From Surah ul Baqara to Surah un Na’as, the Quran is actually a response to this prayer of Surah Al-Fateh; subsequently, it becomes a conversation with Allah and a complete code of life wherein the boundary between Good and Evil is clearly drawn and the mind of man is prepared for a journey which enables him for the evolution of the soul. A prayer once made does not necessitate it to be responded there and then; it rather calls for a journey and it is only at a certain point in that journey that the essence of that prayer is revealed to man. More than six-thousand ayats of the Quran take a believer on a time travel wherein History of mankind under the sun is invoked as witness that man is at utter loss without believing in Allah, without being righteous, without advising others of the truth, and without being an agent of goodness and mercy for others. There is not a single moment when the attention of a reader is not being drawn towards the battle between khair and shar, within and without, man.

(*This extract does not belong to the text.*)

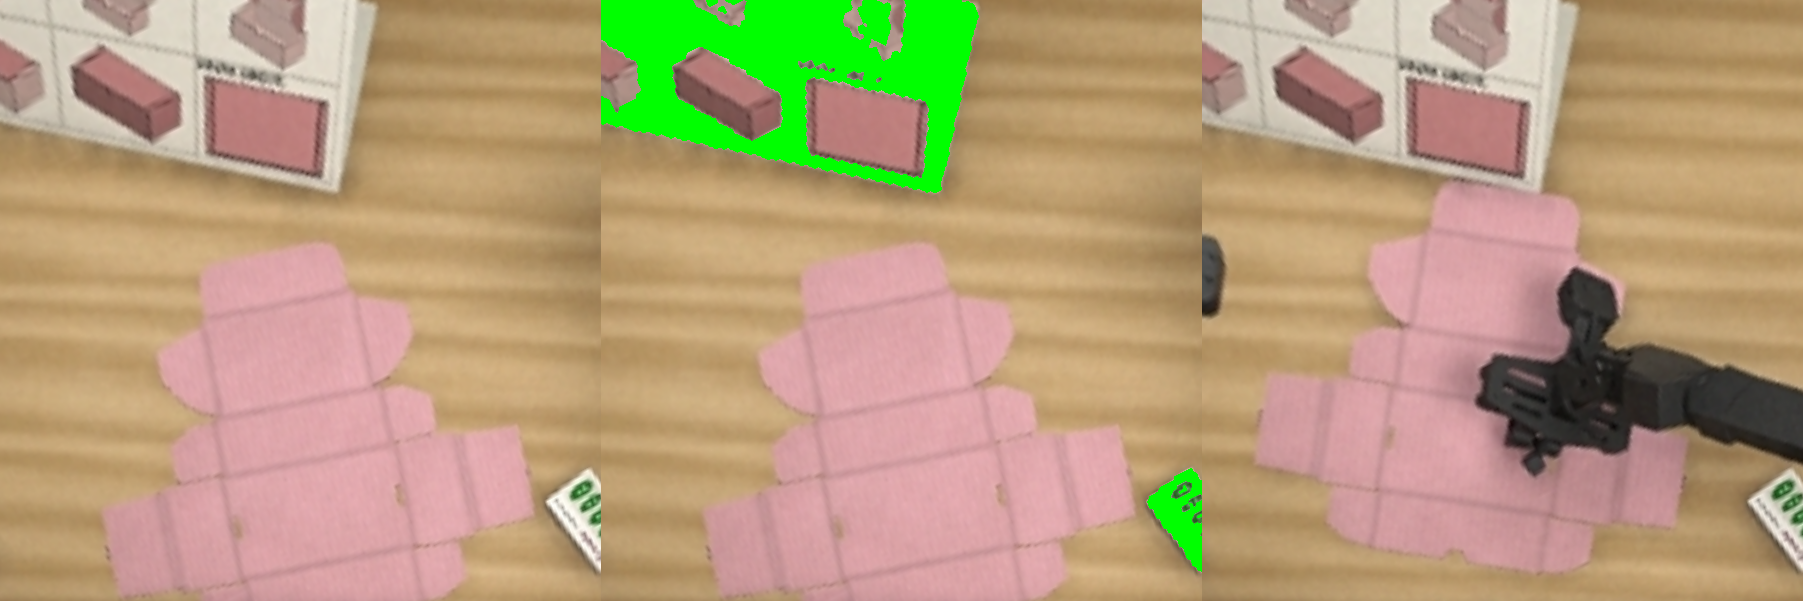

The idea of a circular reading as proposed in an earlier column demands that while reading the Quran, Surah Al-Fateh must be invoked again and again so that connections between its key expressions with the rest of the Quran are established and explored to the maximum. According to Imam Farahi, Surah Al-Fateh is the best example of coherence in the Quran; the seven ayats of this Surah are not only interconnected but they are semantically related with thousands of other ayats in the Quran. The three central ideas of the Quran – Tawhid, Risalat and Ma’ad – are very much there in the thematic structure of this Surah; therefore, its reading prepares us for the details of these three key themes in the subsequent chapters of the Quran.

Prayers in Quran
There are more than seventy prayers in the Quran which Allah quotes in different contexts. Reading “ihdinas sirat al mustaqeem” in juxtaposition with those seventy prayers would reveal the whole aesthetics of prayers to the students of the Quran. I would quote a few of those prayers here for the benefit of readers:
“Oh Allah! Whatever good you reveal, I really need it”; “Oh Allah! Don’t leave me alone”; “Do pray to me so that I respond to your prayers. I am closer to you than your windpipe”; “Oh our Lord, give us the best in this world and the best in the hereafter”.
Concluding, the opening chapter of the Quran not only precisely introduces to a reader whatever themes the Quran focuses on but by foregrounding Allah’s attributes like Rahman and Rahim it actually sets the stage for the disclosure of Allah’s mercy through the ayats of the Quran that follow in other chapters. This would make a good hypothesis for researchers to see how the essences of the Quran actually exist in an abstract form in Surah Al-Fateh, the first chapter of the Quran. The more we internalise these essences, the more we understand the soul of the Quran, and so is our prayer for the straight path responded to by Allah.